Les succès les plus importants sont dus à des innovations techniques permettant, sans grands investissements, de limiter ou remplacer certaines substances toxiques: on a par exemple diminué le taux de plomb dans l'essence ou celui du soufre dans le mazout. En revanche, les mesures préconisées ont rencontré une grande résistance chaque fois qu'une industrie aurait dû investir fortement pour adapter sa production aux normes en vigueur (industrie de l'acier et de l'aluminium) ou lorsqu'un sacrifice individuel serait nécessaire (renoncer à la mobilité offerte par la voiture). En ce qui concerne la protection de l'air et la lutte contre le bruit notamment, le trafic routier n'a pas encore payé son tribut pour atteindre les objectifs fixés. Les débats sont rendus difficiles par des controverses continuelles entre ceux qui estiment que la technique permet une protection de l'environnement suffisante dans le cadre de l'économie de marché et ceux qui estiment qu'il faut prendre une nouvelle orientation, respectueuse des ressources naturelles. La décision est d'autant plus difficile que la plupart des problèmes environnementaux sont complexes et ne peuvent être expliqués par de simples liens de cause à effet.

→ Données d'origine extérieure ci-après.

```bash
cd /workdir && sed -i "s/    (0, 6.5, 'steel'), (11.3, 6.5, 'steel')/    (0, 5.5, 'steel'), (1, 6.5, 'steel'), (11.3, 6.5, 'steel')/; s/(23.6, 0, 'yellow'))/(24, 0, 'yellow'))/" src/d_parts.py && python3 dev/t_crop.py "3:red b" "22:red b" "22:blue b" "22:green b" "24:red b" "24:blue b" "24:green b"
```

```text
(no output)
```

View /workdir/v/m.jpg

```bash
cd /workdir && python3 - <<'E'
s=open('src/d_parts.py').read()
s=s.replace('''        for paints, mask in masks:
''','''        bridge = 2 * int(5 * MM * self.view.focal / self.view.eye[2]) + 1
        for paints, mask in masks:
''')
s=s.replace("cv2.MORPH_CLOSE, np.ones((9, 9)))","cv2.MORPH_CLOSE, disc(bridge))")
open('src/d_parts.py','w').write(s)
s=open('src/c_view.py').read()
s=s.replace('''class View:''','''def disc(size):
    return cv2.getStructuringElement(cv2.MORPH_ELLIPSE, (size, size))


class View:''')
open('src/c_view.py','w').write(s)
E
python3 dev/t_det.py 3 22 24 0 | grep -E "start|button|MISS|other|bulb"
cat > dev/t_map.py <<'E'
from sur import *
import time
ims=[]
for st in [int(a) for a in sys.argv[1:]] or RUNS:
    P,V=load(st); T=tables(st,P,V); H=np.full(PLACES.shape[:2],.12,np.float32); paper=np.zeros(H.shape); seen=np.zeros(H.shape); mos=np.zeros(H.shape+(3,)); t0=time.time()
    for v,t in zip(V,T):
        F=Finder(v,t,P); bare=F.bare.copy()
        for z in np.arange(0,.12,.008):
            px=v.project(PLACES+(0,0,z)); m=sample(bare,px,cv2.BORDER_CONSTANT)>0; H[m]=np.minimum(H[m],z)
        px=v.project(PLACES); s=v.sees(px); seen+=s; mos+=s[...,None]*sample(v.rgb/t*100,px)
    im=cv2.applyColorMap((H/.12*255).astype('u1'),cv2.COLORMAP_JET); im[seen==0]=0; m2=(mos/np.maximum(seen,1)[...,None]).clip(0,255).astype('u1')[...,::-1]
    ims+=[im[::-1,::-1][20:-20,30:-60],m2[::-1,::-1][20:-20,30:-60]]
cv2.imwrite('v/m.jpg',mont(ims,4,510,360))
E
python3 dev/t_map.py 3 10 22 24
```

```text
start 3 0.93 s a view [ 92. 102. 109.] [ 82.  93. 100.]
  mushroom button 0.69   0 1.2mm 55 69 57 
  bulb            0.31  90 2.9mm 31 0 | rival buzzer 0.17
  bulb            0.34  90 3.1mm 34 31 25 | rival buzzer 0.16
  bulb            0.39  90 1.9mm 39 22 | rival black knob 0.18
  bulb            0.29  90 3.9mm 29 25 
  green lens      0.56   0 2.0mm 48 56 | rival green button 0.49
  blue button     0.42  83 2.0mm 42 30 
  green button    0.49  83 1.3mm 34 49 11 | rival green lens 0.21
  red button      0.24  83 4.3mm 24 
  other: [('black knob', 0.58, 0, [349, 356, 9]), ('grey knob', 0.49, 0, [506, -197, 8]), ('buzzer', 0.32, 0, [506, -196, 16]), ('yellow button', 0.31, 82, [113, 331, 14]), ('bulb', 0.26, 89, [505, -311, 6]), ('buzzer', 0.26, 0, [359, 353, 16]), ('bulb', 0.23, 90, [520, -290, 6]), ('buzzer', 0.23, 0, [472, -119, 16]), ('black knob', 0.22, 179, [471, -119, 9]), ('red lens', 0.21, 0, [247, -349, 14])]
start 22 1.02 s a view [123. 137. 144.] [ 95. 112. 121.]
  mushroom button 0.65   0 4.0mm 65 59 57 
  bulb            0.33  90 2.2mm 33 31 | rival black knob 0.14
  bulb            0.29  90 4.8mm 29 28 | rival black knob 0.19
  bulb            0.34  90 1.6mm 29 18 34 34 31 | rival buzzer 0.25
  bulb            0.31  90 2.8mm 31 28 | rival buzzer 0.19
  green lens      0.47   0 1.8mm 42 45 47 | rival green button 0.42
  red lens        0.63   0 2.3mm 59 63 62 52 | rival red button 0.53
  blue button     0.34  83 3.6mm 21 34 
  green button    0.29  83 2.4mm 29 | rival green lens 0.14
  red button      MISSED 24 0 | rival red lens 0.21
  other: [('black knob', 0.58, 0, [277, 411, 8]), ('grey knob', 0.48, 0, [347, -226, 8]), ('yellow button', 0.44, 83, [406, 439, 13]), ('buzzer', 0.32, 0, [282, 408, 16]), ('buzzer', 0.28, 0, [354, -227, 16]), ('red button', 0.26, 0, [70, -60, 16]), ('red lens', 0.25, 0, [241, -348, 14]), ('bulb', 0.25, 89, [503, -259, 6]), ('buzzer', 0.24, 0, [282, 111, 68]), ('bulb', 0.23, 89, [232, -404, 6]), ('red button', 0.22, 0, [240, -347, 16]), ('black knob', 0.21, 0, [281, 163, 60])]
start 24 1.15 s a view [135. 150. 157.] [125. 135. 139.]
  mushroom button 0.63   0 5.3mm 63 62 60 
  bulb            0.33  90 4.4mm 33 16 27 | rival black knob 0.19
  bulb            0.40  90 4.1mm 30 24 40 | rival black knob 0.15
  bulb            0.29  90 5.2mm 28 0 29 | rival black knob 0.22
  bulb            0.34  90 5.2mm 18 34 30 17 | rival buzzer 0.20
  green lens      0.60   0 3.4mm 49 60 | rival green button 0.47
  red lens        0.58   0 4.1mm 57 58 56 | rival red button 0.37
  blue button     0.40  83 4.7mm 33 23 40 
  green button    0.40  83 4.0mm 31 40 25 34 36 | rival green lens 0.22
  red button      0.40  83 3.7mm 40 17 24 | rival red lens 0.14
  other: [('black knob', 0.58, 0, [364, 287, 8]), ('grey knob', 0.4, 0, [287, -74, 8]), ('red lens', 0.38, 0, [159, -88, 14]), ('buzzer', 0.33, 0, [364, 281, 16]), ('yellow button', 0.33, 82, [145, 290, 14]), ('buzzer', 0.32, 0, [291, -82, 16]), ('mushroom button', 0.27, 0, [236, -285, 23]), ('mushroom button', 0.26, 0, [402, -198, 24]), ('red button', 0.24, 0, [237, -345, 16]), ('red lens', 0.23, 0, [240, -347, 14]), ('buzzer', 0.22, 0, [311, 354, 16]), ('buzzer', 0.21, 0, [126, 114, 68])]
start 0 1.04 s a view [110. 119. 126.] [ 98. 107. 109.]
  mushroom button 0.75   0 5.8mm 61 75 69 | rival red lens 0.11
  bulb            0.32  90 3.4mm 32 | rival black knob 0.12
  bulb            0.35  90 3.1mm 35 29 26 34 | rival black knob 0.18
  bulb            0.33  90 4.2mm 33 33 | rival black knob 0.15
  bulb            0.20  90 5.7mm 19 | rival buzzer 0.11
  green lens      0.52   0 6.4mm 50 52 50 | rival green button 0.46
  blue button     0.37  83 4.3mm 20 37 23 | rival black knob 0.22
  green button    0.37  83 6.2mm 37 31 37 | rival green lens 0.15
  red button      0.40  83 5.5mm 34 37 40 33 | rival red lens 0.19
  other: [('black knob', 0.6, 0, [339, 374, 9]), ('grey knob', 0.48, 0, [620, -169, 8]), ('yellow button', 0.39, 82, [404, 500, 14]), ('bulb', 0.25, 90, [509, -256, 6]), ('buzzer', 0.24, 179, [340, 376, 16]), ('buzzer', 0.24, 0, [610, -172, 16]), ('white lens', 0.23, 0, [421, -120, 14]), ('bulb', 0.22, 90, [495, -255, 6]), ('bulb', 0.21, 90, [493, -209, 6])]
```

Depuis les années 1980, la dimension mondiale de nombreux problèmes environnementaux et les stratégies proposées pour leur résolution ont fait de la protection de l'environnement l'un des grands thèmes de la politique internationale. Lors de la première conférence organisée par l'ONU sur ce thème (Stockholm, 1972), scientifiques et politiciens prônèrent la coopération internationale. Le protocole de Montréal relatif à des substances qui appauvrissent la couche d'ozone, adopté en 1987, posa les bases pour la réduction des émissions de CFC (chlorofluorocarbures) et autres substances apparentées. Lors du "sommet de la terre" de Rio de Janeiro en 1992, la plus grande conférence jamais tenue sur l'environnement, les modifications climatiques, la protection des espèces et la destruction des forêts tropicales furent au centre des débats. Même si le principe d'un développement durable est incontesté dans son principe, le sommet - tout comme les conférences de Berlin (1995), Kyoto (1997) et Buenos Aires (1998) - se termina sans que des mesures concrètes soient prises, par exemple pour réduire la production de gaz à effet de serre. Tout comme les pays de l'Union européenne, la Suisse se propose d'atteindre en 2012 ses objectifs fixés à Kyoto par le biais de la loi sur le CO2 (dioxyde de carbone), soit de réduire de 8% les émissions de six gaz à effet de serre par rapport aux valeurs de 1990.